The suit also noted that national park gift shops across the country had been ordered to remove LGBTQ merchandise, whereas Confederate products have not been banned.

“The NPS does not prohibit sales of Confederate flag merchandise at gift shops located on its premises; instead, it has merely requested that its vendors voluntarily withdraw such items from the shops,” the lawsuit pointed out. “In contrast, the NPS has ordered the removal of all products recognizing the identities of LGBTQ+ people from its gift shops.”

The suit also claimed the administration targeted signage detailing the history of Stonewall, limiting wording it deemed to be too “woke.”

On Monday, it was announced that an agreement between NPS and the litigants had been reached, restoring the Pride flag at the national park.

Per the agreement, which was filed at the U.S. District Court for the Southern District of New York, the Trump administration has agreed not to remove the flag from Stonewall National Monument except for maintenance-related reasons, and to reinstall the removed flag within a week’s time. NPS will hang “three equally sized, three feet by five feet flags on the flagpole at Stonewall,” including the U.S. flag, Pride flag, and NPS flag.

New York Mayor Zohran Mamdani called the restoration of the Pride flag at Stonewall “a reminder that New Yorkers won’t let our history be rewritten.”

“Our administration will keep working to ensure LGBTQ+ New Yorkers can live safely and with dignity in our city,” Mamdani added in his statement.

Efforts to restore the full history of Stonewall National Monument are not yet over, as the administration has also removed language from the monument commemorating queer and transgender people’s roles in the LGBTQ liberation movement. Still, advocates described the agreement as a win for the community.

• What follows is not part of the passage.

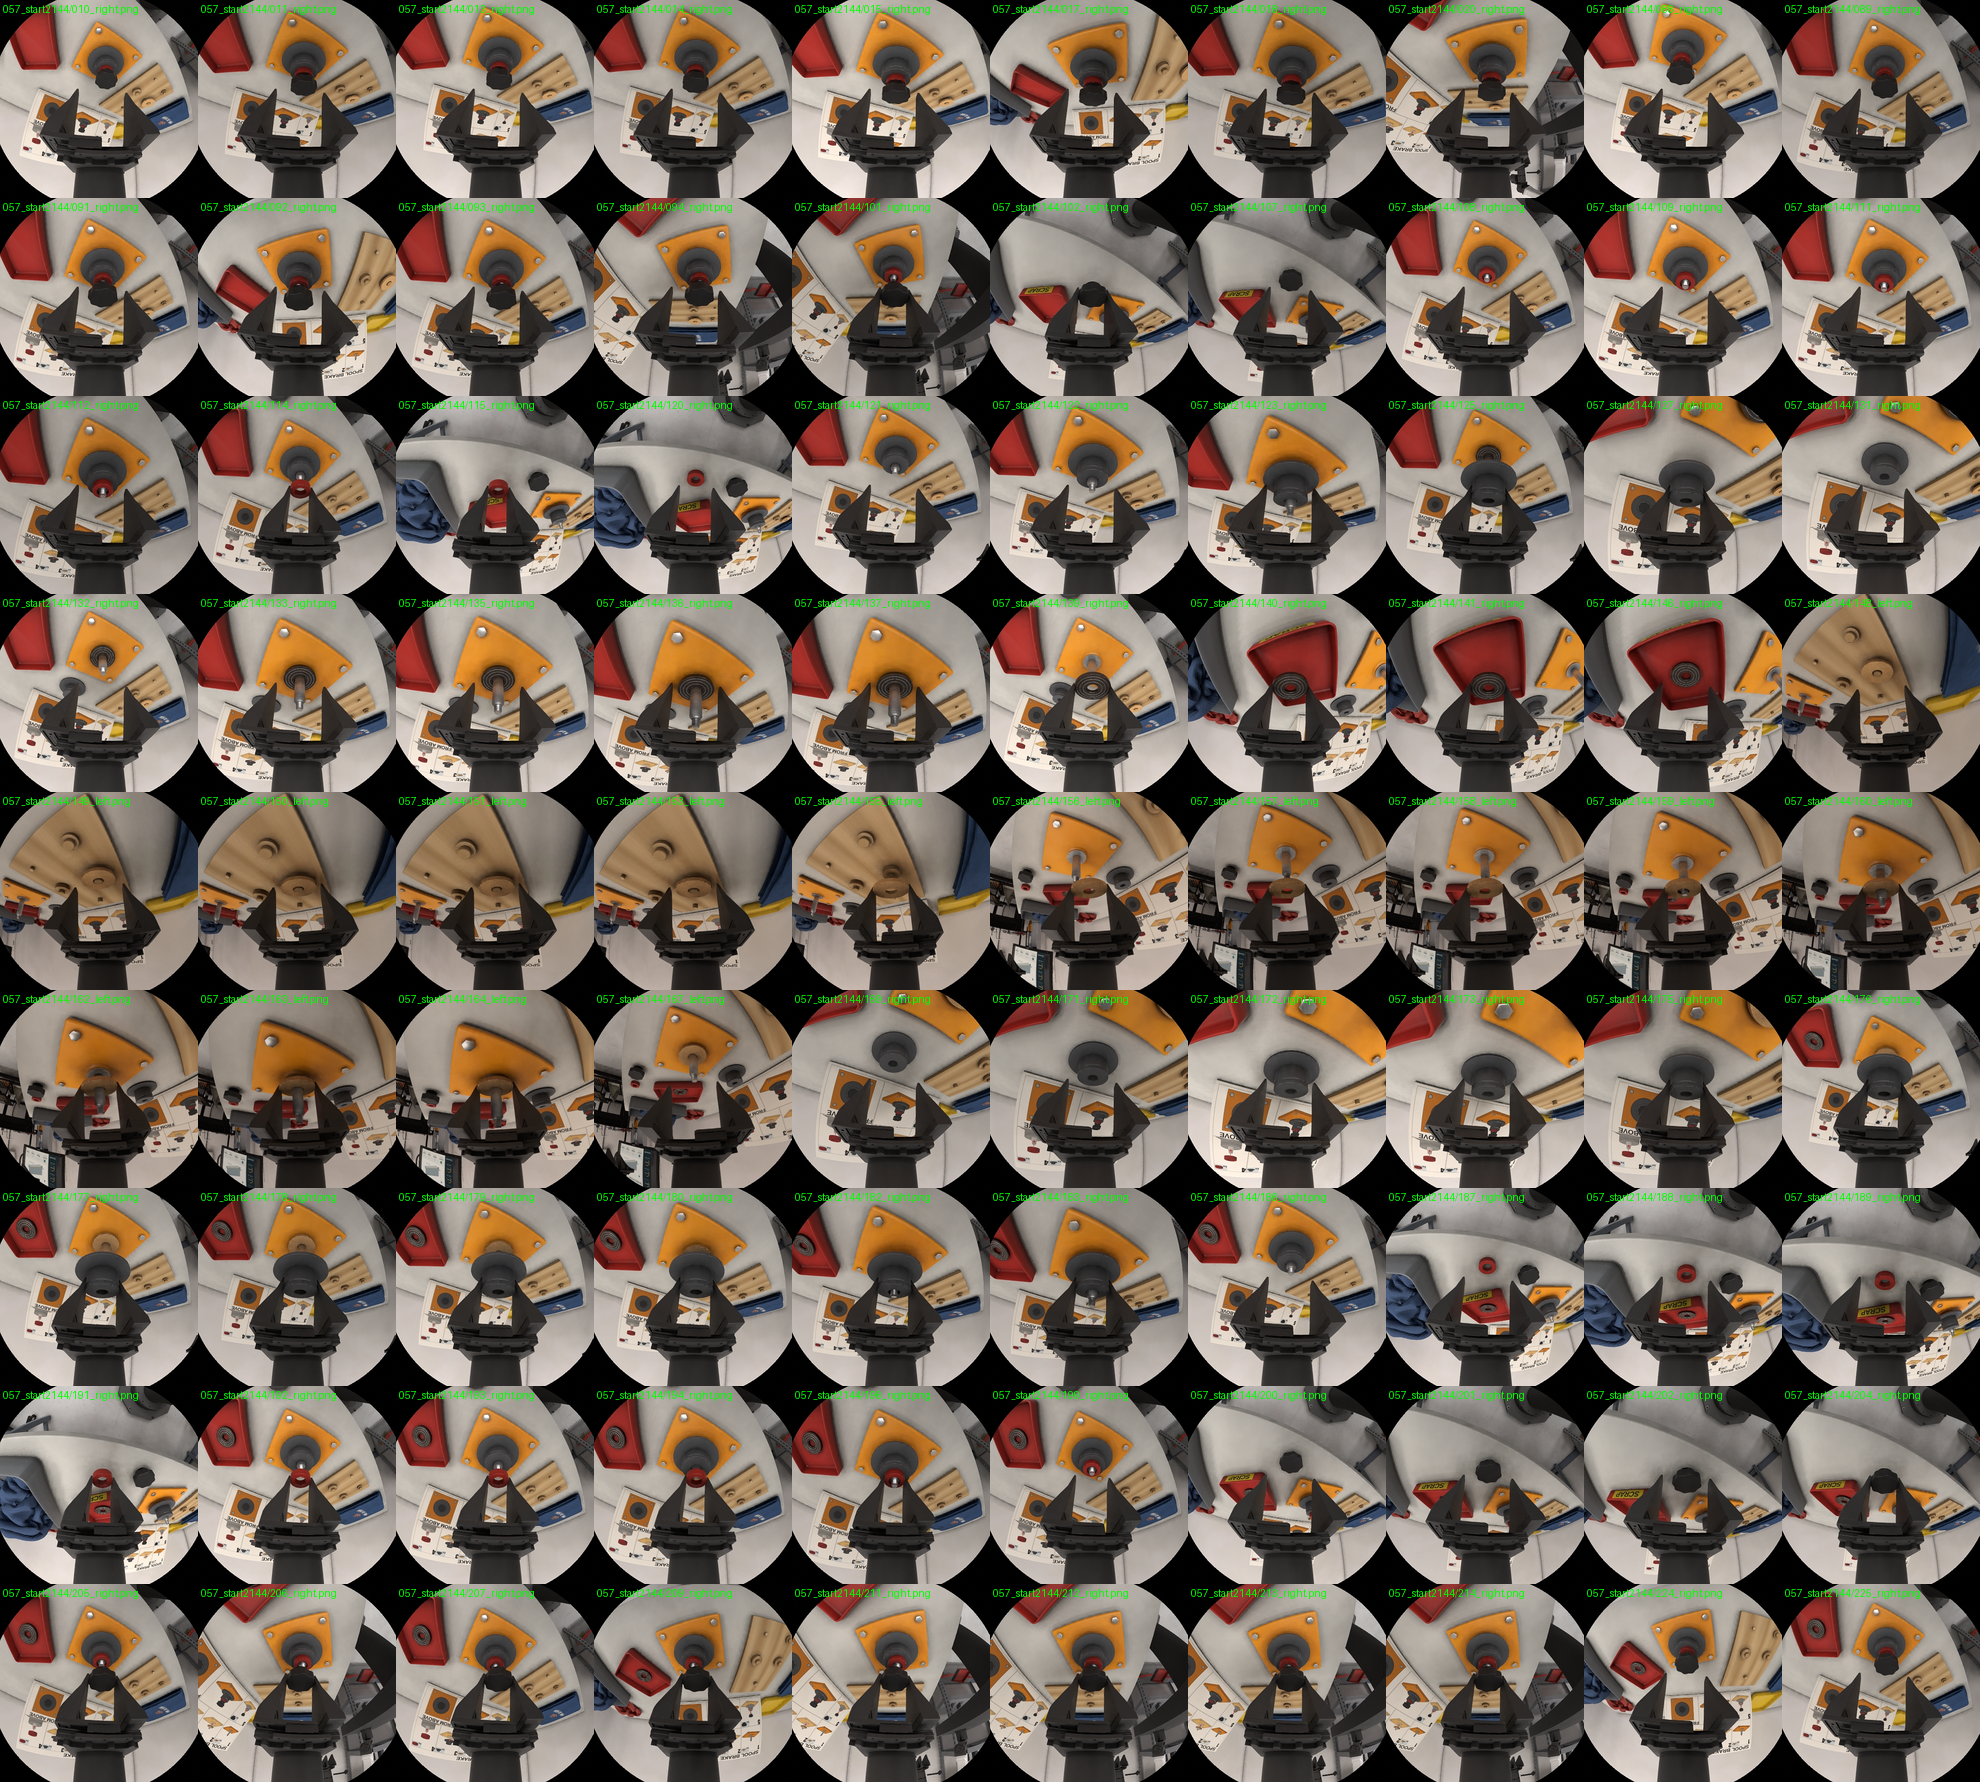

“The government tried to erase an important symbol of the LGBTQ+ community, and the community said ‘no,'” said Amanda Babine, executive director of Equality New York. The ruling “proves that when we stand together and fight back, we win.”

“This is a complete victory for our clients and for the LGBTQ+ community,” said Alexander Kristofcak of the Washington Litigation Group, one of the legal organizations involved in the lawsuit. “The government has acknowledged what we argued from day one: the Pride flag belongs at Stonewall.”